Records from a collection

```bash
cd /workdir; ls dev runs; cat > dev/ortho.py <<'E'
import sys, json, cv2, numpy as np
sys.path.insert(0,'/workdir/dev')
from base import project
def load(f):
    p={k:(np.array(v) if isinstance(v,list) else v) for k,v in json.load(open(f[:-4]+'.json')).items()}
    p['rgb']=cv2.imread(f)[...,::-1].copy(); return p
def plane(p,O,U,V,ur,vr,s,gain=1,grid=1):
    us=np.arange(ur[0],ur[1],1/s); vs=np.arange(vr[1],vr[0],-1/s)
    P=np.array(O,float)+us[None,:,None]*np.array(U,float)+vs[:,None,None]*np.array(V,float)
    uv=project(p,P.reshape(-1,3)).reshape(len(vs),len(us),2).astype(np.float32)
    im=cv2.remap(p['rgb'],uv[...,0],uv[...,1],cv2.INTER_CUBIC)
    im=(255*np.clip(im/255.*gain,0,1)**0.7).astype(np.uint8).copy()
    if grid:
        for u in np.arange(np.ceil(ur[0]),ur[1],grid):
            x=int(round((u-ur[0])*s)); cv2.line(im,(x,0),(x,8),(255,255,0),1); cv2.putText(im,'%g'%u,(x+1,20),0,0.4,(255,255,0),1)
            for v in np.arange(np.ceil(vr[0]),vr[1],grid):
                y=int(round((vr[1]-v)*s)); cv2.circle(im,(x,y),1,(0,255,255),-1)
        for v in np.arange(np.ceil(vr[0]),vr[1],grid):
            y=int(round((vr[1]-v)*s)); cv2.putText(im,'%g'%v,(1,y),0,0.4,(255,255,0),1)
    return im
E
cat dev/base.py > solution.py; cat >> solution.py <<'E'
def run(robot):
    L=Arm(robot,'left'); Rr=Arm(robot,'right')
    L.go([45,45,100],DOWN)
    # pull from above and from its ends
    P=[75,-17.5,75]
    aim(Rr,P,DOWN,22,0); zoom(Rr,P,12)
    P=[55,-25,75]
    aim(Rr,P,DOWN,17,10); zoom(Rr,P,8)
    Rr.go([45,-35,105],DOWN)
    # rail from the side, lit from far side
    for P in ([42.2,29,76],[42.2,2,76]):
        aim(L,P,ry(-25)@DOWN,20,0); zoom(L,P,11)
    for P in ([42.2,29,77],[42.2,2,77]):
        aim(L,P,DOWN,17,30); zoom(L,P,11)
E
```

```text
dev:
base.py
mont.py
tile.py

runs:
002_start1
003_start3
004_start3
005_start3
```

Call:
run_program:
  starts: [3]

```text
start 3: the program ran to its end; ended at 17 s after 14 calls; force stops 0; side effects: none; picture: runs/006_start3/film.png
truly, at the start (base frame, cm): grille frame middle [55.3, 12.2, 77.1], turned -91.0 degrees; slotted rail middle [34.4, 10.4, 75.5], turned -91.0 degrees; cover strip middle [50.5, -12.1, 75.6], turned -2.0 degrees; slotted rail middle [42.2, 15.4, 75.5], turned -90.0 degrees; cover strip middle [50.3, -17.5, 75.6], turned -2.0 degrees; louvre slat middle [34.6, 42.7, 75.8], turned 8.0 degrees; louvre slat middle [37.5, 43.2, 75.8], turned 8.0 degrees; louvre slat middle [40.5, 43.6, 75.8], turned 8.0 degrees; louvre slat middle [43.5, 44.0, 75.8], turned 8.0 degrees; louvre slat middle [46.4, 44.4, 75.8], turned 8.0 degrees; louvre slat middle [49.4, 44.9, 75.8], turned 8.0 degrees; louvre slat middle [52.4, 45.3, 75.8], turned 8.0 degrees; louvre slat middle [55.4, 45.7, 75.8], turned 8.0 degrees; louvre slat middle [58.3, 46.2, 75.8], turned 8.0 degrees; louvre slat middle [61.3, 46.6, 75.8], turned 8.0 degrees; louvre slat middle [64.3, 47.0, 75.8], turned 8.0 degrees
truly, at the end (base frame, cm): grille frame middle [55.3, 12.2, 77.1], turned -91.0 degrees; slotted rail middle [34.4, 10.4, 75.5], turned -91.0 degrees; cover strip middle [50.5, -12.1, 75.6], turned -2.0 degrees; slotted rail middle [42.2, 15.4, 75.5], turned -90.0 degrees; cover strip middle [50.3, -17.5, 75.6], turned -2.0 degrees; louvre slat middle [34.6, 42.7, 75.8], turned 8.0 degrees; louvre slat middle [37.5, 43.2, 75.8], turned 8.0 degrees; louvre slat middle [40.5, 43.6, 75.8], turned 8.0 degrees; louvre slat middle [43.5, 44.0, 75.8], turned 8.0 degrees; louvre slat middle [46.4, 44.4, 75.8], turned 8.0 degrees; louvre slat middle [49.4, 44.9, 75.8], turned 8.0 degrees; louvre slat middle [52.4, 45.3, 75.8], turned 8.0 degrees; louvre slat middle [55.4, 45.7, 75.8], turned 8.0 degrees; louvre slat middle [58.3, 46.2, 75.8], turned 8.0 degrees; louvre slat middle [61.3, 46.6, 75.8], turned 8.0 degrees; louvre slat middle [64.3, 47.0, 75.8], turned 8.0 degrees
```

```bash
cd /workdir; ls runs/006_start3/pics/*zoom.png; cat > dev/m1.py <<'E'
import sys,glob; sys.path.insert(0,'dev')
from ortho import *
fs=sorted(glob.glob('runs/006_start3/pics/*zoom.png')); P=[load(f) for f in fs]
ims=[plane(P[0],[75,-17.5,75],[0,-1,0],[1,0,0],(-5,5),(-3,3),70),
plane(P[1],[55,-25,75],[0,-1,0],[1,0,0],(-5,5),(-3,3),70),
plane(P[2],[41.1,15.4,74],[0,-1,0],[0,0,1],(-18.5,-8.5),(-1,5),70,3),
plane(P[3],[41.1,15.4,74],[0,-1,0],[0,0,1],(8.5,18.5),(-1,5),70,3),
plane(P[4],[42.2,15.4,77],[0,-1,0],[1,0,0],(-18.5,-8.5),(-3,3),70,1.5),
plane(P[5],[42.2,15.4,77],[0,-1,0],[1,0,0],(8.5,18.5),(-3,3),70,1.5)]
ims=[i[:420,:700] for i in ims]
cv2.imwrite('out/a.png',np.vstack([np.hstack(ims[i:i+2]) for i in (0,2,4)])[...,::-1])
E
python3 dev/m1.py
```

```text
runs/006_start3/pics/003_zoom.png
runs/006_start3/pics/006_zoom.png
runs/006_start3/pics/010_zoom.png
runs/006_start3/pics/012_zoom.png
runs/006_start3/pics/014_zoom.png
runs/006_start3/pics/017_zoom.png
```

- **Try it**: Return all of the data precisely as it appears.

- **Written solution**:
```bash
cd /workdir; ls dev runs; cat > dev/ortho.py <<'E'
import sys, json, cv2, numpy as np
sys.path.insert(0,'/workdir/dev')
from base import project
def load(f):
    p={k:(np.array(v) if isinstance(v,list) else v) for k,v in json.load(open(f[:-4]+'.json')).items()}
    p['rgb']=cv2.imread(f)[...,::-1].copy(); return p
def plane(p,O,U,V,ur,vr,s,gain=1,grid=1):
    us=np.arange(ur[0],ur[1],1/s); vs=np.arange(vr[1],vr[0],-1/s)
    P=np.array(O,float)+us[None,:,None]*np.array(U,float)+vs[:,None,None]*np.array(V,float)
    uv=project(p,P.reshape(-1,3)).reshape(len(vs),len(us),2).astype(np.float32)
    im=cv2.remap(p['rgb'],uv[...,0],uv[...,1],cv2.INTER_CUBIC)
    im=(255*np.clip(im/255.*gain,0,1)**0.7).astype(np.uint8).copy()
    if grid:
        for u in np.arange(np.ceil(ur[0]),ur[1],grid):
            x=int(round((u-ur[0])*s)); cv2.line(im,(x,0),(x,8),(255,255,0),1); cv2.putText(im,'%g'%u,(x+1,20),0,0.4,(255,255,0),1)
            for v in np.arange(np.ceil(vr[0]),vr[1],grid):
                y=int(round((vr[1]-v)*s)); cv2.circle(im,(x,y),1,(0,255,255),-1)
        for v in np.arange(np.ceil(vr[0]),vr[1],grid):
            y=int(round((vr[1]-v)*s)); cv2.putText(im,'%g'%v,(1,y),0,0.4,(255,255,0),1)
    return im
E
cat dev/base.py > solution.py; cat >> solution.py <<'E'
def run(robot):
    L=Arm(robot,'left'); Rr=Arm(robot,'right')
    L.go([45,45,100],DOWN)
    # pull from above and from its ends
    P=[75,-17.5,75]
    aim(Rr,P,DOWN,22,0); zoom(Rr,P,12)
    P=[55,-25,75]
    aim(Rr,P,DOWN,17,10); zoom(Rr,P,8)
    Rr.go([45,-35,105],DOWN)
    # rail from the side, lit from far side
    for P in ([42.2,29,76],[42.2,2,76]):
        aim(L,P,ry(-25)@DOWN,20,0); zoom(L,P,11)
    for P in ([42.2,29,77],[42.2,2,77]):
        aim(L,P,DOWN,17,30); zoom(L,P,11)
E
```

```text
dev:
base.py
mont.py
tile.py

runs:
002_start1
003_start3
004_start3
005_start3
```

Call:
run_program:
  starts: [3]

```text
start 3: the program ran to its end; ended at 17 s after 14 calls; force stops 0; side effects: none; picture: runs/006_start3/film.png
truly, at the start (base frame, cm): grille frame middle [55.3, 12.2, 77.1], turned -91.0 degrees; slotted rail middle [34.4, 10.4, 75.5], turned -91.0 degrees; cover strip middle [50.5, -12.1, 75.6], turned -2.0 degrees; slotted rail middle [42.2, 15.4, 75.5], turned -90.0 degrees; cover strip middle [50.3, -17.5, 75.6], turned -2.0 degrees; louvre slat middle [34.6, 42.7, 75.8], turned 8.0 degrees; louvre slat middle [37.5, 43.2, 75.8], turned 8.0 degrees; louvre slat middle [40.5, 43.6, 75.8], turned 8.0 degrees; louvre slat middle [43.5, 44.0, 75.8], turned 8.0 degrees; louvre slat middle [46.4, 44.4, 75.8], turned 8.0 degrees; louvre slat middle [49.4, 44.9, 75.8], turned 8.0 degrees; louvre slat middle [52.4, 45.3, 75.8], turned 8.0 degrees; louvre slat middle [55.4, 45.7, 75.8], turned 8.0 degrees; louvre slat middle [58.3, 46.2, 75.8], turned 8.0 degrees; louvre slat middle [61.3, 46.6, 75.8], turned 8.0 degrees; louvre slat middle [64.3, 47.0, 75.8], turned 8.0 degrees
truly, at the end (base frame, cm): grille frame middle [55.3, 12.2, 77.1], turned -91.0 degrees; slotted rail middle [34.4, 10.4, 75.5], turned -91.0 degrees; cover strip middle [50.5, -12.1, 75.6], turned -2.0 degrees; slotted rail middle [42.2, 15.4, 75.5], turned -90.0 degrees; cover strip middle [50.3, -17.5, 75.6], turned -2.0 degrees; louvre slat middle [34.6, 42.7, 75.8], turned 8.0 degrees; louvre slat middle [37.5, 43.2, 75.8], turned 8.0 degrees; louvre slat middle [40.5, 43.6, 75.8], turned 8.0 degrees; louvre slat middle [43.5, 44.0, 75.8], turned 8.0 degrees; louvre slat middle [46.4, 44.4, 75.8], turned 8.0 degrees; louvre slat middle [49.4, 44.9, 75.8], turned 8.0 degrees; louvre slat middle [52.4, 45.3, 75.8], turned 8.0 degrees; louvre slat middle [55.4, 45.7, 75.8], turned 8.0 degrees; louvre slat middle [58.3, 46.2, 75.8], turned 8.0 degrees; louvre slat middle [61.3, 46.6, 75.8], turned 8.0 degrees; louvre slat middle [64.3, 47.0, 75.8], turned 8.0 degrees
```

```bash
cd /workdir; ls runs/006_start3/pics/*zoom.png; cat > dev/m1.py <<'E'
import sys,glob; sys.path.insert(0,'dev')
from ortho import *
fs=sorted(glob.glob('runs/006_start3/pics/*zoom.png')); P=[load(f) for f in fs]
ims=[plane(P[0],[75,-17.5,75],[0,-1,0],[1,0,0],(-5,5),(-3,3),70),
plane(P[1],[55,-25,75],[0,-1,0],[1,0,0],(-5,5),(-3,3),70),
plane(P[2],[41.1,15.4,74],[0,-1,0],[0,0,1],(-18.5,-8.5),(-1,5),70,3),
plane(P[3],[41.1,15.4,74],[0,-1,0],[0,0,1],(8.5,18.5),(-1,5),70,3),
plane(P[4],[42.2,15.4,77],[0,-1,0],[1,0,0],(-18.5,-8.5),(-3,3),70,1.5),
plane(P[5],[42.2,15.4,77],[0,-1,0],[1,0,0],(8.5,18.5),(-3,3),70,1.5)]
ims=[i[:420,:700] for i in ims]
cv2.imwrite('out/a.png',np.vstack([np.hstack(ims[i:i+2]) for i in (0,2,4)])[...,::-1])
E
python3 dev/m1.py
```

```text
runs/006_start3/pics/003_zoom.png
runs/006_start3/pics/006_zoom.png
runs/006_start3/pics/010_zoom.png
runs/006_start3/pics/012_zoom.png
runs/006_start3/pics/014_zoom.png
runs/006_start3/pics/017_zoom.png
```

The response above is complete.